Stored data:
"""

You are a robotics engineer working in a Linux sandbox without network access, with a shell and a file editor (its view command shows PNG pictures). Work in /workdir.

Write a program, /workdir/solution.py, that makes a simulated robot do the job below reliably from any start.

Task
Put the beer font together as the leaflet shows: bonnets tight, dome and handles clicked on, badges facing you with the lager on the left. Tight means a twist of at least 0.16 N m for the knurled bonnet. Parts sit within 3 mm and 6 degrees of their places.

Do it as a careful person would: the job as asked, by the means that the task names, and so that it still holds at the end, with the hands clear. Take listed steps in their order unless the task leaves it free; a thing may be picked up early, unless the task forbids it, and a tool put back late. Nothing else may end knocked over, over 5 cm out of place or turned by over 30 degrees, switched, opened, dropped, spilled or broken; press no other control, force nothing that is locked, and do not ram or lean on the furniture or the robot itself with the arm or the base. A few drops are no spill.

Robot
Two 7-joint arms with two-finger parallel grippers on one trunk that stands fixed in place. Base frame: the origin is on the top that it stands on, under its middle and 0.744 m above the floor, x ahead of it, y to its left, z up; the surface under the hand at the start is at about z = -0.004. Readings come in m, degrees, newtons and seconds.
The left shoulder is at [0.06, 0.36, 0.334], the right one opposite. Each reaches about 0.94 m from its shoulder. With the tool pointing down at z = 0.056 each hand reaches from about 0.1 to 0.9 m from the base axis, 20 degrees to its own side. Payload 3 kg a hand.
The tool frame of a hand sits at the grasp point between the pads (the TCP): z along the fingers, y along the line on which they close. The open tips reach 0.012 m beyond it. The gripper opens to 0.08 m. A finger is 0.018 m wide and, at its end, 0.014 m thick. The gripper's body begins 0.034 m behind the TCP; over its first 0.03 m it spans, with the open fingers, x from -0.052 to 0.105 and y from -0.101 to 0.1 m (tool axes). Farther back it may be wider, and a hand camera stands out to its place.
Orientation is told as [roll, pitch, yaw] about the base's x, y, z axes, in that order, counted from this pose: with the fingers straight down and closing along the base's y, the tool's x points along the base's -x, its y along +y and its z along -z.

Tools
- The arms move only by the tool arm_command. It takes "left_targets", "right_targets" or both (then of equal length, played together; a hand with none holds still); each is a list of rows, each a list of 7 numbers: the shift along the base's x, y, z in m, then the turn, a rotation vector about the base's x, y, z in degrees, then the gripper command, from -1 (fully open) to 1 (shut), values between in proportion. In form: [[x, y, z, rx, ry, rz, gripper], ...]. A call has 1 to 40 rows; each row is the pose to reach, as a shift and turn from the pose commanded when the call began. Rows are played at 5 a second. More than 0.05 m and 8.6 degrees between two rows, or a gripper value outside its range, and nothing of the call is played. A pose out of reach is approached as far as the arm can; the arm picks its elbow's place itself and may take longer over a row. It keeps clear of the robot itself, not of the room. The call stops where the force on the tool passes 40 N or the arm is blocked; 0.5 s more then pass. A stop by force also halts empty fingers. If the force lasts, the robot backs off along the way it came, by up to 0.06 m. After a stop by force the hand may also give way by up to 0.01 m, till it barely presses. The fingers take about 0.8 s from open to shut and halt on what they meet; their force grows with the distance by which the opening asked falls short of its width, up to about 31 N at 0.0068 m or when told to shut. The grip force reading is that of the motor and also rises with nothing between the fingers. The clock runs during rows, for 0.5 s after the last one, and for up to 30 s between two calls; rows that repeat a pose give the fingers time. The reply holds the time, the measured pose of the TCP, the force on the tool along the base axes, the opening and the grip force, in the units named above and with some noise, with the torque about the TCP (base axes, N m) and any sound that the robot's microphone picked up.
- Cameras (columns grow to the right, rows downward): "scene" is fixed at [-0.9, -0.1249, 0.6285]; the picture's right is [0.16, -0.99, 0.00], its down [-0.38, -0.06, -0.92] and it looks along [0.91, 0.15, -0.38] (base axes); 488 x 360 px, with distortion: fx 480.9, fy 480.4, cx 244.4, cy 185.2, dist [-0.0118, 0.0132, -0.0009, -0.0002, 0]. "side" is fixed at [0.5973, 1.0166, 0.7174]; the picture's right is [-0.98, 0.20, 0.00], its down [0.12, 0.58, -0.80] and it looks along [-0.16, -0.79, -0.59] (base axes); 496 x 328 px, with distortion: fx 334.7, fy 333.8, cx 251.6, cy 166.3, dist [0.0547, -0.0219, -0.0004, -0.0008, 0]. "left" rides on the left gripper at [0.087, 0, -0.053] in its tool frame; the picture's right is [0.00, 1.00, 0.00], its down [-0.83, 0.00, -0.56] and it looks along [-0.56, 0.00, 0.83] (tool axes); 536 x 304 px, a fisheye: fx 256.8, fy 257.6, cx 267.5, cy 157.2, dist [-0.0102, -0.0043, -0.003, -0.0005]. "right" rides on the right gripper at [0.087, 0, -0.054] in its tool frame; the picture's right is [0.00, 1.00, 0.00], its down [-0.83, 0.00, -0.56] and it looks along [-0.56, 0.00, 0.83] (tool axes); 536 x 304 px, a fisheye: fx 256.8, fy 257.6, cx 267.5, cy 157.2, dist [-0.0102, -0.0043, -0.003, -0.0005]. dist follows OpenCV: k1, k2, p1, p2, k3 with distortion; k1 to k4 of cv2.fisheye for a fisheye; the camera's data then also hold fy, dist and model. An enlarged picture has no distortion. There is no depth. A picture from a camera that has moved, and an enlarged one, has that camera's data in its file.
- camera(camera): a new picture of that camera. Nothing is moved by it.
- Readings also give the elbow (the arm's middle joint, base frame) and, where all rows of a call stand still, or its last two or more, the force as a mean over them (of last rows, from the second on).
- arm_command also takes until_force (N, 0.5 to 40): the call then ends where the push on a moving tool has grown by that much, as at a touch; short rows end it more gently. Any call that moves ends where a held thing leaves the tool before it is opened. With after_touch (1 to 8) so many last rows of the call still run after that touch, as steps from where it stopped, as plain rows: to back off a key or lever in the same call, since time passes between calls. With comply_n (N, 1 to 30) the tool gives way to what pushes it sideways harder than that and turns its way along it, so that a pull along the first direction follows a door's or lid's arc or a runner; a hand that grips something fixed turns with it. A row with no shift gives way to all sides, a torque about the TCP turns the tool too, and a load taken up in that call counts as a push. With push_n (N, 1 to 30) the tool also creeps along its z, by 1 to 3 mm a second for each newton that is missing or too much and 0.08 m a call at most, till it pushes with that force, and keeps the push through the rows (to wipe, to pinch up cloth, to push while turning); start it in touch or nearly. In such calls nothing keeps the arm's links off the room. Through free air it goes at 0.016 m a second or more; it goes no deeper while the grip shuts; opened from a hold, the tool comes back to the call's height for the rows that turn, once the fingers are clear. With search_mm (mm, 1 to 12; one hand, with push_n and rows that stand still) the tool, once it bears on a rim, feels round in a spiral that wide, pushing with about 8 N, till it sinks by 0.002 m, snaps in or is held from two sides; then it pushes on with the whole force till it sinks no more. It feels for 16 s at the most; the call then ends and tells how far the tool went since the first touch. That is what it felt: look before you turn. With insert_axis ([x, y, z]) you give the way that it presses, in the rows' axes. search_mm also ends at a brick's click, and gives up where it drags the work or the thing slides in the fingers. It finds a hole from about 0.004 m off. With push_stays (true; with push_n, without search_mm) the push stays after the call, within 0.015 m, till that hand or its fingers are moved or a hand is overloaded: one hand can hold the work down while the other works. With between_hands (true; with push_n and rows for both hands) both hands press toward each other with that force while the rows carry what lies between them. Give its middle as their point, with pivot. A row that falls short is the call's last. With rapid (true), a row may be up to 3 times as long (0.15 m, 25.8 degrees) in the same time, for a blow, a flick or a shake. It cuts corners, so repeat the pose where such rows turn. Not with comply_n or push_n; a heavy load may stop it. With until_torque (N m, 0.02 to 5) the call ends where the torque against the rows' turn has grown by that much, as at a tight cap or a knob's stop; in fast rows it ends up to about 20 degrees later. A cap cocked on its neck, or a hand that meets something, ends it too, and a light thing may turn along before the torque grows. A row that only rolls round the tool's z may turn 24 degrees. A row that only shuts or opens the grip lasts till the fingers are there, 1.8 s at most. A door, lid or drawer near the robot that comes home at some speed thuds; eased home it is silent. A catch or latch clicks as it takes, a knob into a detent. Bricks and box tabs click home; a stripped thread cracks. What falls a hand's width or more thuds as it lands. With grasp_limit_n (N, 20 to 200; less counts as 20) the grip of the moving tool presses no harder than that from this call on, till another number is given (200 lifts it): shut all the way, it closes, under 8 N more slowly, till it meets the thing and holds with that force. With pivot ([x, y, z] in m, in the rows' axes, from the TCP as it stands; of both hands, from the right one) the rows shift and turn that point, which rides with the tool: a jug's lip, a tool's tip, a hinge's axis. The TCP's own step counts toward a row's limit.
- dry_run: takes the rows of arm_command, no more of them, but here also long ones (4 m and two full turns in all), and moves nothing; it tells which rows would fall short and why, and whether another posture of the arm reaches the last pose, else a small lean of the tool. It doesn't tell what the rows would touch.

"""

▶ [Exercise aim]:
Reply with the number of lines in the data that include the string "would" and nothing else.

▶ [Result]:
2